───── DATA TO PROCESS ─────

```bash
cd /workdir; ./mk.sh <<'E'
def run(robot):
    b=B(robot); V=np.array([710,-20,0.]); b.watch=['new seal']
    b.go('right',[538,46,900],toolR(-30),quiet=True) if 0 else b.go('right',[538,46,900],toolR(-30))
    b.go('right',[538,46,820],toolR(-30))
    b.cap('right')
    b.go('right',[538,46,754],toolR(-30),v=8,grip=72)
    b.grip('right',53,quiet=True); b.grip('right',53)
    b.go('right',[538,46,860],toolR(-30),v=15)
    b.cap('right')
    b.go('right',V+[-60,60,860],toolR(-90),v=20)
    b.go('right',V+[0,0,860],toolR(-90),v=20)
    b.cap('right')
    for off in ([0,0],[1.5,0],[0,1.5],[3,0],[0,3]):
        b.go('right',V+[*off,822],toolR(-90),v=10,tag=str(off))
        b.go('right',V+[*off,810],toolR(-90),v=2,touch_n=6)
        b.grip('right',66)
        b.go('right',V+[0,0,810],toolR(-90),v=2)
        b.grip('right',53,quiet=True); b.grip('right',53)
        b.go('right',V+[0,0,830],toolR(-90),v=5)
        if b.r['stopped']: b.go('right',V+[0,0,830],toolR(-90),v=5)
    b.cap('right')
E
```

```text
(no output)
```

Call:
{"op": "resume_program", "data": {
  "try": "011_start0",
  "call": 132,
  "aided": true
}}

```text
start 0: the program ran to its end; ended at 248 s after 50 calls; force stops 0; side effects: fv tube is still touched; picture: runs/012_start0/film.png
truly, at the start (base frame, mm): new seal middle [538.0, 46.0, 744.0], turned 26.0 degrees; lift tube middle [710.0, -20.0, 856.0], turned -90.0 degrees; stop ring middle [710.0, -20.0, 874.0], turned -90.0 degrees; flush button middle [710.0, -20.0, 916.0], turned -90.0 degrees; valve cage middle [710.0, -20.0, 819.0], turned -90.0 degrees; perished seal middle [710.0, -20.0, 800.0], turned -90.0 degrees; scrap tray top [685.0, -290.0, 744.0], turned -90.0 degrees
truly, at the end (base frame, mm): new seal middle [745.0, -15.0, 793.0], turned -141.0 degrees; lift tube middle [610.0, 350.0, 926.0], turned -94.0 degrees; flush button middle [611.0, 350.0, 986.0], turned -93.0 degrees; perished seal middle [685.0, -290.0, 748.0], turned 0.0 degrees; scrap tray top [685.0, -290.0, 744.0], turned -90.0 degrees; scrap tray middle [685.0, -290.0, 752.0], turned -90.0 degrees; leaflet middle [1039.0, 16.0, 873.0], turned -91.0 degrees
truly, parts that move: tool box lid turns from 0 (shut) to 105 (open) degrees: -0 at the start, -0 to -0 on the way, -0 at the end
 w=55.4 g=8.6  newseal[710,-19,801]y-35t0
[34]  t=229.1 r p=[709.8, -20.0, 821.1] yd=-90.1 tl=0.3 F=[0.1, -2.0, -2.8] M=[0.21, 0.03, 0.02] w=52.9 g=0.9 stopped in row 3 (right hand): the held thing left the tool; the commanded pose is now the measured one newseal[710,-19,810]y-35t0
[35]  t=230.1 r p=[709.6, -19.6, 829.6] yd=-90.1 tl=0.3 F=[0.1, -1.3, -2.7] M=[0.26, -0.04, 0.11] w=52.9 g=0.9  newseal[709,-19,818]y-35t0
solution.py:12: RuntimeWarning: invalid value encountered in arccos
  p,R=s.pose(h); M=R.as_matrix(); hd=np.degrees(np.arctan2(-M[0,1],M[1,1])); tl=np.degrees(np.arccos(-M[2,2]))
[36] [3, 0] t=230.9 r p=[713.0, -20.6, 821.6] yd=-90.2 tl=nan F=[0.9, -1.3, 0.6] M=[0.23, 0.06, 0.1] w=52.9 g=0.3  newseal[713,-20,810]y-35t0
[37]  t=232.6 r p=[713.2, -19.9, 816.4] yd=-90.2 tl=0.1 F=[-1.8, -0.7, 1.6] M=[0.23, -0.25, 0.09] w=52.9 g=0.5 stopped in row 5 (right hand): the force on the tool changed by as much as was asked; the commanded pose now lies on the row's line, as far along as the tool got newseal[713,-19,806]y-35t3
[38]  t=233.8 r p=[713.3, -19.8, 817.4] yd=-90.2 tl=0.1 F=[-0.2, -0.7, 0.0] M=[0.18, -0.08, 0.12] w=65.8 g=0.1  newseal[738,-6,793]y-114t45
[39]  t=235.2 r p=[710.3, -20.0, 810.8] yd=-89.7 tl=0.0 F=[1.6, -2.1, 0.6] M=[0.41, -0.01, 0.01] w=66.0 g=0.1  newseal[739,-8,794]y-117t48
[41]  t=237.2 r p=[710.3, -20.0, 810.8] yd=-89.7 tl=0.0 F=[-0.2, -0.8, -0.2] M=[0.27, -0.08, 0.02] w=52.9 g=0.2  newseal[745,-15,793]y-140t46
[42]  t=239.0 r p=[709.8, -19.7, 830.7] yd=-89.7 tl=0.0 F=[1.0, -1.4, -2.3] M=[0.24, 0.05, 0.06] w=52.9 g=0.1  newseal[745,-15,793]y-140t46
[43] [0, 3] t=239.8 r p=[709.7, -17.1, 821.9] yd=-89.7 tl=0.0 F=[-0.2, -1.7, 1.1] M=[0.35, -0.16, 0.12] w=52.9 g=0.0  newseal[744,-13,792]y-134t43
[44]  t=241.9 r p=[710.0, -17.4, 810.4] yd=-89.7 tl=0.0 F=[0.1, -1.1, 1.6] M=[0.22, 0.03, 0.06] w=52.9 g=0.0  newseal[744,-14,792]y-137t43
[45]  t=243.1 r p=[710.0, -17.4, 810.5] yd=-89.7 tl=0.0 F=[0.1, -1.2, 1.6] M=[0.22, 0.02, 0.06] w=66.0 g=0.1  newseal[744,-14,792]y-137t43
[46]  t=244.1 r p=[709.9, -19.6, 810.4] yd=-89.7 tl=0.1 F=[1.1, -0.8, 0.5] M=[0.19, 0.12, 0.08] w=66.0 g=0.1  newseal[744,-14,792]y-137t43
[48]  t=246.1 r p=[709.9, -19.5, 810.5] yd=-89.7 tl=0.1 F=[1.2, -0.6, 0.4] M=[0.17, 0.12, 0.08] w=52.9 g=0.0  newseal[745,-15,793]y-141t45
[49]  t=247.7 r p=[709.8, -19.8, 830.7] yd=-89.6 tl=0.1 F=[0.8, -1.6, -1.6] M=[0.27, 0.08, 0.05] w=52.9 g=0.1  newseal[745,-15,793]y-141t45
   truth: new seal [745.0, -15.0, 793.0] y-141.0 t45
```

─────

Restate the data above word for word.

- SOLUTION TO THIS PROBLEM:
```bash
cd /workdir; ./mk.sh <<'E'
def run(robot):
    b=B(robot); V=np.array([710,-20,0.]); b.watch=['new seal']
    b.go('right',[538,46,900],toolR(-30),quiet=True) if 0 else b.go('right',[538,46,900],toolR(-30))
    b.go('right',[538,46,820],toolR(-30))
    b.cap('right')
    b.go('right',[538,46,754],toolR(-30),v=8,grip=72)
    b.grip('right',53,quiet=True); b.grip('right',53)
    b.go('right',[538,46,860],toolR(-30),v=15)
    b.cap('right')
    b.go('right',V+[-60,60,860],toolR(-90),v=20)
    b.go('right',V+[0,0,860],toolR(-90),v=20)
    b.cap('right')
    for off in ([0,0],[1.5,0],[0,1.5],[3,0],[0,3]):
        b.go('right',V+[*off,822],toolR(-90),v=10,tag=str(off))
        b.go('right',V+[*off,810],toolR(-90),v=2,touch_n=6)
        b.grip('right',66)
        b.go('right',V+[0,0,810],toolR(-90),v=2)
        b.grip('right',53,quiet=True); b.grip('right',53)
        b.go('right',V+[0,0,830],toolR(-90),v=5)
        if b.r['stopped']: b.go('right',V+[0,0,830],toolR(-90),v=5)
    b.cap('right')
E
```

```text
(no output)
```

Call:
{"op": "resume_program", "data": {
  "try": "011_start0",
  "call": 132,
  "aided": true
}}

```text
start 0: the program ran to its end; ended at 248 s after 50 calls; force stops 0; side effects: fv tube is still touched; picture: runs/012_start0/film.png
truly, at the start (base frame, mm): new seal middle [538.0, 46.0, 744.0], turned 26.0 degrees; lift tube middle [710.0, -20.0, 856.0], turned -90.0 degrees; stop ring middle [710.0, -20.0, 874.0], turned -90.0 degrees; flush button middle [710.0, -20.0, 916.0], turned -90.0 degrees; valve cage middle [710.0, -20.0, 819.0], turned -90.0 degrees; perished seal middle [710.0, -20.0, 800.0], turned -90.0 degrees; scrap tray top [685.0, -290.0, 744.0], turned -90.0 degrees
truly, at the end (base frame, mm): new seal middle [745.0, -15.0, 793.0], turned -141.0 degrees; lift tube middle [610.0, 350.0, 926.0], turned -94.0 degrees; flush button middle [611.0, 350.0, 986.0], turned -93.0 degrees; perished seal middle [685.0, -290.0, 748.0], turned 0.0 degrees; scrap tray top [685.0, -290.0, 744.0], turned -90.0 degrees; scrap tray middle [685.0, -290.0, 752.0], turned -90.0 degrees; leaflet middle [1039.0, 16.0, 873.0], turned -91.0 degrees
truly, parts that move: tool box lid turns from 0 (shut) to 105 (open) degrees: -0 at the start, -0 to -0 on the way, -0 at the end
 w=55.4 g=8.6  newseal[710,-19,801]y-35t0
[34]  t=229.1 r p=[709.8, -20.0, 821.1] yd=-90.1 tl=0.3 F=[0.1, -2.0, -2.8] M=[0.21, 0.03, 0.02] w=52.9 g=0.9 stopped in row 3 (right hand): the held thing left the tool; the commanded pose is now the measured one newseal[710,-19,810]y-35t0
[35]  t=230.1 r p=[709.6, -19.6, 829.6] yd=-90.1 tl=0.3 F=[0.1, -1.3, -2.7] M=[0.26, -0.04, 0.11] w=52.9 g=0.9  newseal[709,-19,818]y-35t0
solution.py:12: RuntimeWarning: invalid value encountered in arccos
  p,R=s.pose(h); M=R.as_matrix(); hd=np.degrees(np.arctan2(-M[0,1],M[1,1])); tl=np.degrees(np.arccos(-M[2,2]))
[36] [3, 0] t=230.9 r p=[713.0, -20.6, 821.6] yd=-90.2 tl=nan F=[0.9, -1.3, 0.6] M=[0.23, 0.06, 0.1] w=52.9 g=0.3  newseal[713,-20,810]y-35t0
[37]  t=232.6 r p=[713.2, -19.9, 816.4] yd=-90.2 tl=0.1 F=[-1.8, -0.7, 1.6] M=[0.23, -0.25, 0.09] w=52.9 g=0.5 stopped in row 5 (right hand): the force on the tool changed by as much as was asked; the commanded pose now lies on the row's line, as far along as the tool got newseal[713,-19,806]y-35t3
[38]  t=233.8 r p=[713.3, -19.8, 817.4] yd=-90.2 tl=0.1 F=[-0.2, -0.7, 0.0] M=[0.18, -0.08, 0.12] w=65.8 g=0.1  newseal[738,-6,793]y-114t45
[39]  t=235.2 r p=[710.3, -20.0, 810.8] yd=-89.7 tl=0.0 F=[1.6, -2.1, 0.6] M=[0.41, -0.01, 0.01] w=66.0 g=0.1  newseal[739,-8,794]y-117t48
[41]  t=237.2 r p=[710.3, -20.0, 810.8] yd=-89.7 tl=0.0 F=[-0.2, -0.8, -0.2] M=[0.27, -0.08, 0.02] w=52.9 g=0.2  newseal[745,-15,793]y-140t46
[42]  t=239.0 r p=[709.8, -19.7, 830.7] yd=-89.7 tl=0.0 F=[1.0, -1.4, -2.3] M=[0.24, 0.05, 0.06] w=52.9 g=0.1  newseal[745,-15,793]y-140t46
[43] [0, 3] t=239.8 r p=[709.7, -17.1, 821.9] yd=-89.7 tl=0.0 F=[-0.2, -1.7, 1.1] M=[0.35, -0.16, 0.12] w=52.9 g=0.0  newseal[744,-13,792]y-134t43
[44]  t=241.9 r p=[710.0, -17.4, 810.4] yd=-89.7 tl=0.0 F=[0.1, -1.1, 1.6] M=[0.22, 0.03, 0.06] w=52.9 g=0.0  newseal[744,-14,792]y-137t43
[45]  t=243.1 r p=[710.0, -17.4, 810.5] yd=-89.7 tl=0.0 F=[0.1, -1.2, 1.6] M=[0.22, 0.02, 0.06] w=66.0 g=0.1  newseal[744,-14,792]y-137t43
[46]  t=244.1 r p=[709.9, -19.6, 810.4] yd=-89.7 tl=0.1 F=[1.1, -0.8, 0.5] M=[0.19, 0.12, 0.08] w=66.0 g=0.1  newseal[744,-14,792]y-137t43
[48]  t=246.1 r p=[709.9, -19.5, 810.5] yd=-89.7 tl=0.1 F=[1.2, -0.6, 0.4] M=[0.17, 0.12, 0.08] w=52.9 g=0.0  newseal[745,-15,793]y-141t45
[49]  t=247.7 r p=[709.8, -19.8, 830.7] yd=-89.6 tl=0.1 F=[0.8, -1.6, -1.6] M=[0.27, 0.08, 0.05] w=52.9 g=0.1  newseal[745,-15,793]y-141t45
   truth: new seal [745.0, -15.0, 793.0] y-141.0 t45
```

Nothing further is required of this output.